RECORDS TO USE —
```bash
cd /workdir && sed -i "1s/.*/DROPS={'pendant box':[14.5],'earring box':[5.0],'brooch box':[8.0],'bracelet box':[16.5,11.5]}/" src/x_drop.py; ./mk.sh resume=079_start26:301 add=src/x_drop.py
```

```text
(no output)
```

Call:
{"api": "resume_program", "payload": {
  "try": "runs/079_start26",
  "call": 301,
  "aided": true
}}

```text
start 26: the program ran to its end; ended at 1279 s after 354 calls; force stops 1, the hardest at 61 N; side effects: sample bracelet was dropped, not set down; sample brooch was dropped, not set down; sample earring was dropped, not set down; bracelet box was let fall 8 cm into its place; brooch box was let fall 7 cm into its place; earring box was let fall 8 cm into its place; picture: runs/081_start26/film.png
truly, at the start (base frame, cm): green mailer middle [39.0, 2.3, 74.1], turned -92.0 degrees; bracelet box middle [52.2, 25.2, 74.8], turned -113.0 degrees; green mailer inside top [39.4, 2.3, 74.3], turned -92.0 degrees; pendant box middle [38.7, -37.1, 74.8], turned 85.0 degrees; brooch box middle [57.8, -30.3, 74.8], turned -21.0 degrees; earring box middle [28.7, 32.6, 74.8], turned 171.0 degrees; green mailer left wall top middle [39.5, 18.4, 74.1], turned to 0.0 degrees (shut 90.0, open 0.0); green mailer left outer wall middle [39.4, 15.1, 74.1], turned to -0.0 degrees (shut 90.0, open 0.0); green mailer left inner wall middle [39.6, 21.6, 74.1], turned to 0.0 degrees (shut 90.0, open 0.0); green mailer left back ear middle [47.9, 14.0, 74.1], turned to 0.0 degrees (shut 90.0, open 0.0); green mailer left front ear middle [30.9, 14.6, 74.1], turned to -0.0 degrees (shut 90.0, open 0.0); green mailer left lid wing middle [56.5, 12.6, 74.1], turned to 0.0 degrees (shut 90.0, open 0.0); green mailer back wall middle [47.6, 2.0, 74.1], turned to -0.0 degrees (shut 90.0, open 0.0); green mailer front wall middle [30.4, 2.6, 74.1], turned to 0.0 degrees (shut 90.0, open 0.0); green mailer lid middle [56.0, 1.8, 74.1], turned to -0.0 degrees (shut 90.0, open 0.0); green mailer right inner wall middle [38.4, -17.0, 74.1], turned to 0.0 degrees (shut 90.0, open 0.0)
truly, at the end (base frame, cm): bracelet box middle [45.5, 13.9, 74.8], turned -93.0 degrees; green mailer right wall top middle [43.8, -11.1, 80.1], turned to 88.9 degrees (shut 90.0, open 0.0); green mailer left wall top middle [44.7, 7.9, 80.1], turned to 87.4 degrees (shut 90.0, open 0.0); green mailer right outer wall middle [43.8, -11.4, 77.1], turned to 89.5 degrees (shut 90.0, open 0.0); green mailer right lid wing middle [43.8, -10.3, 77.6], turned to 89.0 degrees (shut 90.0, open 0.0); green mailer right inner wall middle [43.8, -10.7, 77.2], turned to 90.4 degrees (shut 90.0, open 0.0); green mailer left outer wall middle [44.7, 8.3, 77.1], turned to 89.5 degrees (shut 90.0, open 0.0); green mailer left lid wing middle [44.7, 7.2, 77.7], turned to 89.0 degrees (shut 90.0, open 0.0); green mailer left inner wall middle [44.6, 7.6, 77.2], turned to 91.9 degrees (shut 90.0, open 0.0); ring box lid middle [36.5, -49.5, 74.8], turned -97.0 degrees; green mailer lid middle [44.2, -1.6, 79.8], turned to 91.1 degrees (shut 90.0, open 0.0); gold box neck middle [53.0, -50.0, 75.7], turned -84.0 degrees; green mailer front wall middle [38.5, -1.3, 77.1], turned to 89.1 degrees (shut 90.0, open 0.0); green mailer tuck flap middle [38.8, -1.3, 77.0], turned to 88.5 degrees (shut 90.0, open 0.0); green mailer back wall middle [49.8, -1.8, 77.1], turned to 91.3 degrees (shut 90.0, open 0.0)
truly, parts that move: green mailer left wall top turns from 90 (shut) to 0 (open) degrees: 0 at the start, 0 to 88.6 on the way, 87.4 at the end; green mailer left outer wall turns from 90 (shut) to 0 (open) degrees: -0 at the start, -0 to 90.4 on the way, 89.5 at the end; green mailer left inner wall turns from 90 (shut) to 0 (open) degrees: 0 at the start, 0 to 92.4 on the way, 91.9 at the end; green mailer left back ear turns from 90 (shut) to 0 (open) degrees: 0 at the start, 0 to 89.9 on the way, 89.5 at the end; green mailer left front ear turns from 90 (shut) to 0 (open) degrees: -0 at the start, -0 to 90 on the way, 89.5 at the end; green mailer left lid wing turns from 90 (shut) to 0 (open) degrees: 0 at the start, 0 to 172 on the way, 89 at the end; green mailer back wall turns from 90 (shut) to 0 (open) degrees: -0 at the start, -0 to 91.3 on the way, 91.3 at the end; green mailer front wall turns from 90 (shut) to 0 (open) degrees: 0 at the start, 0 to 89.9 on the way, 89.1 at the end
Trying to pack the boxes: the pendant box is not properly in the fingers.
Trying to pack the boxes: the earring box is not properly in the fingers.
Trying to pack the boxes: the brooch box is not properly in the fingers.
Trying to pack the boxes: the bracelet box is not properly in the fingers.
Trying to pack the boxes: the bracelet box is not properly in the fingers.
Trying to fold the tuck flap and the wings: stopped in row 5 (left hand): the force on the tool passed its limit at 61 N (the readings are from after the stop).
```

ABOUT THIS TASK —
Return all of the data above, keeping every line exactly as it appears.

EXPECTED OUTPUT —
```bash
cd /workdir && sed -i "1s/.*/DROPS={'pendant box':[14.5],'earring box':[5.0],'brooch box':[8.0],'bracelet box':[16.5,11.5]}/" src/x_drop.py; ./mk.sh resume=079_start26:301 add=src/x_drop.py
```

```text
(no output)
```

Call:
{"api": "resume_program", "payload": {
  "try": "runs/079_start26",
  "call": 301,
  "aided": true
}}

```text
start 26: the program ran to its end; ended at 1279 s after 354 calls; force stops 1, the hardest at 61 N; side effects: sample bracelet was dropped, not set down; sample brooch was dropped, not set down; sample earring was dropped, not set down; bracelet box was let fall 8 cm into its place; brooch box was let fall 7 cm into its place; earring box was let fall 8 cm into its place; picture: runs/081_start26/film.png
truly, at the start (base frame, cm): green mailer middle [39.0, 2.3, 74.1], turned -92.0 degrees; bracelet box middle [52.2, 25.2, 74.8], turned -113.0 degrees; green mailer inside top [39.4, 2.3, 74.3], turned -92.0 degrees; pendant box middle [38.7, -37.1, 74.8], turned 85.0 degrees; brooch box middle [57.8, -30.3, 74.8], turned -21.0 degrees; earring box middle [28.7, 32.6, 74.8], turned 171.0 degrees; green mailer left wall top middle [39.5, 18.4, 74.1], turned to 0.0 degrees (shut 90.0, open 0.0); green mailer left outer wall middle [39.4, 15.1, 74.1], turned to -0.0 degrees (shut 90.0, open 0.0); green mailer left inner wall middle [39.6, 21.6, 74.1], turned to 0.0 degrees (shut 90.0, open 0.0); green mailer left back ear middle [47.9, 14.0, 74.1], turned to 0.0 degrees (shut 90.0, open 0.0); green mailer left front ear middle [30.9, 14.6, 74.1], turned to -0.0 degrees (shut 90.0, open 0.0); green mailer left lid wing middle [56.5, 12.6, 74.1], turned to 0.0 degrees (shut 90.0, open 0.0); green mailer back wall middle [47.6, 2.0, 74.1], turned to -0.0 degrees (shut 90.0, open 0.0); green mailer front wall middle [30.4, 2.6, 74.1], turned to 0.0 degrees (shut 90.0, open 0.0); green mailer lid middle [56.0, 1.8, 74.1], turned to -0.0 degrees (shut 90.0, open 0.0); green mailer right inner wall middle [38.4, -17.0, 74.1], turned to 0.0 degrees (shut 90.0, open 0.0)
truly, at the end (base frame, cm): bracelet box middle [45.5, 13.9, 74.8], turned -93.0 degrees; green mailer right wall top middle [43.8, -11.1, 80.1], turned to 88.9 degrees (shut 90.0, open 0.0); green mailer left wall top middle [44.7, 7.9, 80.1], turned to 87.4 degrees (shut 90.0, open 0.0); green mailer right outer wall middle [43.8, -11.4, 77.1], turned to 89.5 degrees (shut 90.0, open 0.0); green mailer right lid wing middle [43.8, -10.3, 77.6], turned to 89.0 degrees (shut 90.0, open 0.0); green mailer right inner wall middle [43.8, -10.7, 77.2], turned to 90.4 degrees (shut 90.0, open 0.0); green mailer left outer wall middle [44.7, 8.3, 77.1], turned to 89.5 degrees (shut 90.0, open 0.0); green mailer left lid wing middle [44.7, 7.2, 77.7], turned to 89.0 degrees (shut 90.0, open 0.0); green mailer left inner wall middle [44.6, 7.6, 77.2], turned to 91.9 degrees (shut 90.0, open 0.0); ring box lid middle [36.5, -49.5, 74.8], turned -97.0 degrees; green mailer lid middle [44.2, -1.6, 79.8], turned to 91.1 degrees (shut 90.0, open 0.0); gold box neck middle [53.0, -50.0, 75.7], turned -84.0 degrees; green mailer front wall middle [38.5, -1.3, 77.1], turned to 89.1 degrees (shut 90.0, open 0.0); green mailer tuck flap middle [38.8, -1.3, 77.0], turned to 88.5 degrees (shut 90.0, open 0.0); green mailer back wall middle [49.8, -1.8, 77.1], turned to 91.3 degrees (shut 90.0, open 0.0)
truly, parts that move: green mailer left wall top turns from 90 (shut) to 0 (open) degrees: 0 at the start, 0 to 88.6 on the way, 87.4 at the end; green mailer left outer wall turns from 90 (shut) to 0 (open) degrees: -0 at the start, -0 to 90.4 on the way, 89.5 at the end; green mailer left inner wall turns from 90 (shut) to 0 (open) degrees: 0 at the start, 0 to 92.4 on the way, 91.9 at the end; green mailer left back ear turns from 90 (shut) to 0 (open) degrees: 0 at the start, 0 to 89.9 on the way, 89.5 at the end; green mailer left front ear turns from 90 (shut) to 0 (open) degrees: -0 at the start, -0 to 90 on the way, 89.5 at the end; green mailer left lid wing turns from 90 (shut) to 0 (open) degrees: 0 at the start, 0 to 172 on the way, 89 at the end; green mailer back wall turns from 90 (shut) to 0 (open) degrees: -0 at the start, -0 to 91.3 on the way, 91.3 at the end; green mailer front wall turns from 90 (shut) to 0 (open) degrees: 0 at the start, 0 to 89.9 on the way, 89.1 at the end
Trying to pack the boxes: the pendant box is not properly in the fingers.
Trying to pack the boxes: the earring box is not properly in the fingers.
Trying to pack the boxes: the brooch box is not properly in the fingers.
Trying to pack the boxes: the bracelet box is not properly in the fingers.
Trying to pack the boxes: the bracelet box is not properly in the fingers.
Trying to fold the tuck flap and the wings: stopped in row 5 (left hand): the force on the tool passed its limit at 61 N (the readings are from after the stop).
```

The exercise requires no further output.